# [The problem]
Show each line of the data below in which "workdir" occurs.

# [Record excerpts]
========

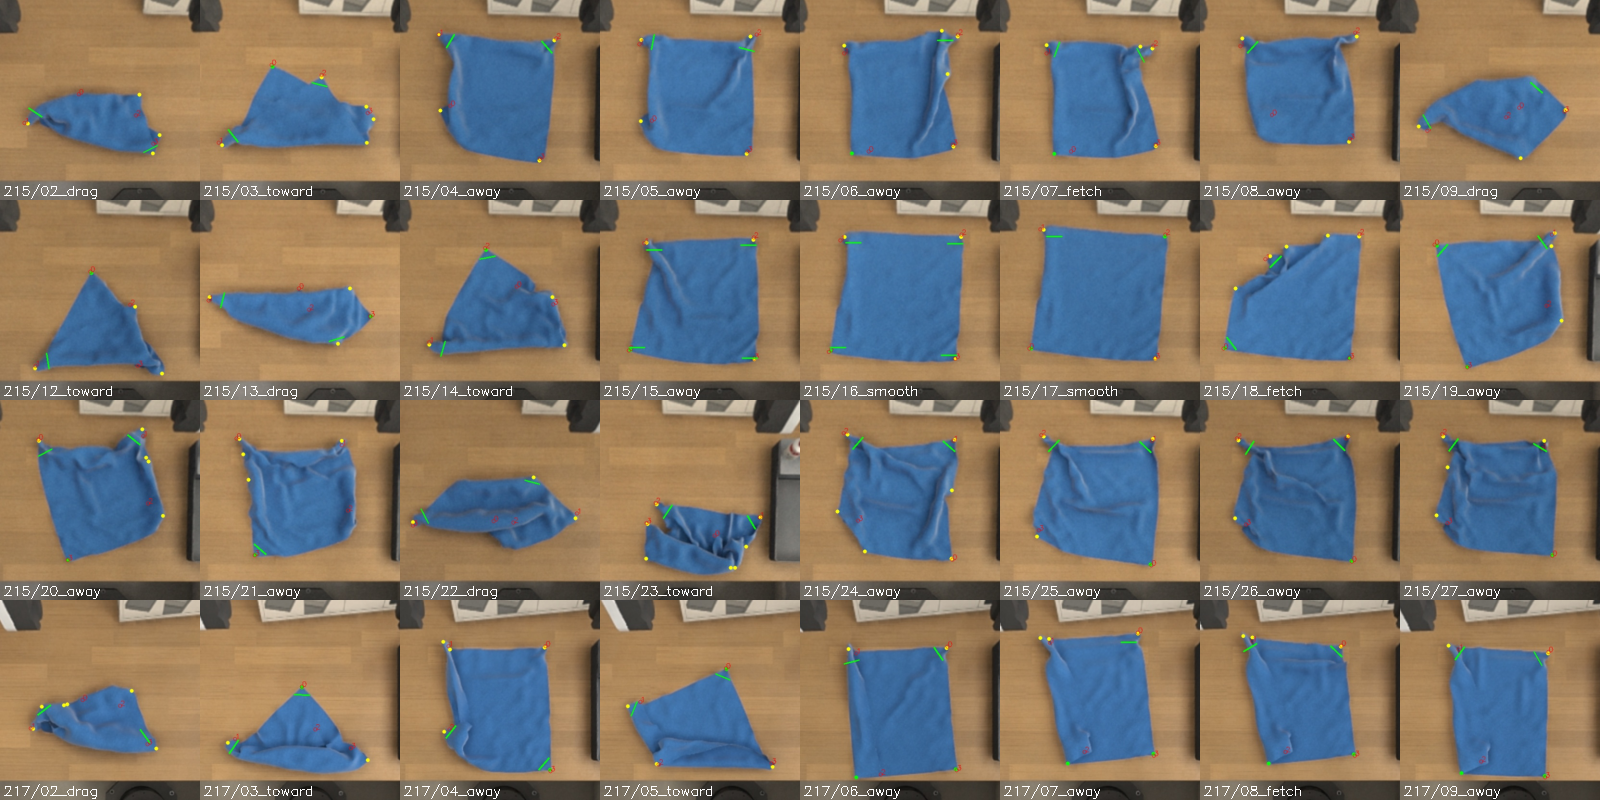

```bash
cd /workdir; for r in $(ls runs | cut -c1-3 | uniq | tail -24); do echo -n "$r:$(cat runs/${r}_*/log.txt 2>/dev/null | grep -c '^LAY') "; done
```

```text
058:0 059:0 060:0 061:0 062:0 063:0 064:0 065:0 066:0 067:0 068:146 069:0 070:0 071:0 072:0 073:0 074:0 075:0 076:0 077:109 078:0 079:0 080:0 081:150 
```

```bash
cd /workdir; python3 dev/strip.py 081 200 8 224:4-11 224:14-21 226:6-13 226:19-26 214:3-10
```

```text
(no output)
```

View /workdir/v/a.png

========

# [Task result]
cd /workdir; for r in $(ls runs | cut -c1-3 | uniq | tail -24); do echo -n "$r:$(cat runs/${r}_*/log.txt 2>/dev/null | grep -c '^LAY') "; done
cd /workdir; python3 dev/strip.py 081 200 8 224:4-11 224:14-21 226:6-13 226:19-26 214:3-10
View /workdir/v/a.png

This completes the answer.